As Michonne and Carl wrap up their supply run, Rick is beset with new threats. These nameless and mostly faceless men who've invaded the house underscore that the most successful survivors in this paradigm are largely the strongest and most ruthless. They fight for the best bed -- Rick has scrambled underneath and shakily bides his time -- and bludgeon one another for dominance. After some truly nerve-wracking scenes, Rick manages a slim escape (not before murdering a man on a toilet!) and intercepts the returning Carl and Michonne in the nick of time. They quickly hit the road and reach the railroad tracks that we know Tyreese's group is also following; a banner promising sanctuary at 'Terminus' hangs on the side of a rail car, and it's decided. Sanctuary is what they need, and so they begin their trek.
For TWD comic fans, the trio of Eugene, Abraham and Rosita are a welcome sight, potentially infusing new direction into the show. In the comic series, these three characters become allies of Rick. Abraham (Michael Cudlitz) -- Sgt. Abraham Ford -- is the muscle. He's a blunt instrument, bent on completing his mission to help fix the world. How? By ferrying the shifty- eyed scientist Eugene (Josh McDermitt) to Washington, D.C., where his professed scientific knowledge of what caused the apocalypse will help find a cure. Eugene ... where to begin? His mullet is already well-noted and he seems to have gotten this far in the walker world without any self-defense skills. Rosita (Christian Serratos) is plucked directly from the source material, but looks like a teenager dressed in a sexy military girl Halloween costume.
When he finally awakens, Glenn (Steven Yuen) and Tara are bouncing along in the back of Abraham's military truck. Though safe, they're now three hours from the prison area -- and three hours from any hope of finding Maggie (Lauren Cohan). He forces them to stop and scuffles angrily with Eugene, who insists that Maggie must be dead; Eugene haplessly shoots up their truck (and gas tank) while trying to repel walkers emerging from the corn fields; and Abraham utters the night's best line: "Son of a d**k!" while assessing the truck's fatal damage. Glenn's determination to retrace his steps, no matter the cost or futility, inspires a shoulder shrug from Rosita, as she sets off to follow Glenn and Tara, and Abraham and Eugene follow suit.

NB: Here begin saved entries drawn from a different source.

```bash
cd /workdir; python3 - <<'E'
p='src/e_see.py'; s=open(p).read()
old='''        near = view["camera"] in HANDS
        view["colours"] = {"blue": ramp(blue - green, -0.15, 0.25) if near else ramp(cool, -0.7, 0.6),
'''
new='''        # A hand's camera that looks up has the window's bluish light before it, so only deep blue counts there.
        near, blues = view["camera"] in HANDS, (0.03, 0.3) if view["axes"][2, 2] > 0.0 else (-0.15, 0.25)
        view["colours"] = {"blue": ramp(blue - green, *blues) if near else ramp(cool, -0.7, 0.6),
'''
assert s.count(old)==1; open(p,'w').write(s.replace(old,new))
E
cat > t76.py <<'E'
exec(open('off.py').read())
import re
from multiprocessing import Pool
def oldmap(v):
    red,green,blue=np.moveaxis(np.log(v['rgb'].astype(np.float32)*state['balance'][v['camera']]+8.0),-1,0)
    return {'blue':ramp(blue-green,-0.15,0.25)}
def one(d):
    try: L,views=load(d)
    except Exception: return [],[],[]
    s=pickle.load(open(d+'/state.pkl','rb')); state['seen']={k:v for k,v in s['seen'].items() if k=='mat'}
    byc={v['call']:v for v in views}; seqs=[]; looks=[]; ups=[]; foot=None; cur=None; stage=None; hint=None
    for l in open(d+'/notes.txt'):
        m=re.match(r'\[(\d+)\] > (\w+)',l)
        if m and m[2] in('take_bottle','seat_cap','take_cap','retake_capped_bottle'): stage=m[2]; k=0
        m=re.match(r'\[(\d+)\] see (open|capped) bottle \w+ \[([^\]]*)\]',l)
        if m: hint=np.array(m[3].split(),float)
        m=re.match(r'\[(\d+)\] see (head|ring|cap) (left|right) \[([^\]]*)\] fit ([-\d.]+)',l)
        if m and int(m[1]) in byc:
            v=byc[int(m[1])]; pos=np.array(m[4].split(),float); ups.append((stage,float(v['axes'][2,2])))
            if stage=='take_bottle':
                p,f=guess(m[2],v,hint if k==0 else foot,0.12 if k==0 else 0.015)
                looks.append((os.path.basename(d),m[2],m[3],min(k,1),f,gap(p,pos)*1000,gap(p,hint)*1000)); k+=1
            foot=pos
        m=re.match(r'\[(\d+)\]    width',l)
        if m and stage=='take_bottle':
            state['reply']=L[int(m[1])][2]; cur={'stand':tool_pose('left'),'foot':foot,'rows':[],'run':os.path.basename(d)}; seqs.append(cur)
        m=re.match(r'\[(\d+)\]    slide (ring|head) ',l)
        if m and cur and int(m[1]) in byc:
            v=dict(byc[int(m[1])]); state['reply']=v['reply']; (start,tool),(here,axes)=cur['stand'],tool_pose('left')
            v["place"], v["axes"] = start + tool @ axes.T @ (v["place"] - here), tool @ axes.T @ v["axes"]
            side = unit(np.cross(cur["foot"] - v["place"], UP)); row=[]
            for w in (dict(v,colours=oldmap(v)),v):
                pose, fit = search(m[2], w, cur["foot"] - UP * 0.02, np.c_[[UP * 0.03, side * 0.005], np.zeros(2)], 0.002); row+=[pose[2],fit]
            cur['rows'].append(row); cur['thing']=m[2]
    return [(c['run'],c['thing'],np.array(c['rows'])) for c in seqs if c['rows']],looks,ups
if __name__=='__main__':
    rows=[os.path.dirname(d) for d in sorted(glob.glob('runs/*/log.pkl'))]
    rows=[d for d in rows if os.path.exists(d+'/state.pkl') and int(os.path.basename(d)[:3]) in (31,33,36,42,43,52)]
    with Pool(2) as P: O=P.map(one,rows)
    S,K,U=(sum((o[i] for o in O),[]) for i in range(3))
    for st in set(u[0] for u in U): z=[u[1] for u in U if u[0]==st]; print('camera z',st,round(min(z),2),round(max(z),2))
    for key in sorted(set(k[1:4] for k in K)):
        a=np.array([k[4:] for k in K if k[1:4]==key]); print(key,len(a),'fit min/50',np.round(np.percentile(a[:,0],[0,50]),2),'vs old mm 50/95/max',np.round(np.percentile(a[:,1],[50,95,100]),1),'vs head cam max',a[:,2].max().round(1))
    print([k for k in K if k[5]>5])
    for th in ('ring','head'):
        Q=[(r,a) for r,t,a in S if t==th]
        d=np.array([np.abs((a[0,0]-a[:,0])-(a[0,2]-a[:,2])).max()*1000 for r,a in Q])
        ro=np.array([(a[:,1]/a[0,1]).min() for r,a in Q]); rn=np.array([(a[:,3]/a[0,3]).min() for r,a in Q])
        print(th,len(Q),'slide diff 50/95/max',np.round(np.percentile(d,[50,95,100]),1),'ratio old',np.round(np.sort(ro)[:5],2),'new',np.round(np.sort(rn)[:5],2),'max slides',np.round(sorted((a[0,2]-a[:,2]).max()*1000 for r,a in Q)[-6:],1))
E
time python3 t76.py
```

So we have some new possibilities for at least some of our characters. They could head to D.C., in search of real answers. There's no doubt that at least some of them will make it to the mysterious 'Terminus,' but fans will not tolerate another Governor-style bunker situation. The most intriguing question is, does Eugene really know what caused the outbreak? There lies the real energy that The Walking Dead needs to propel the series toward a season conclusion that holds imaginative promise far beyond the biters.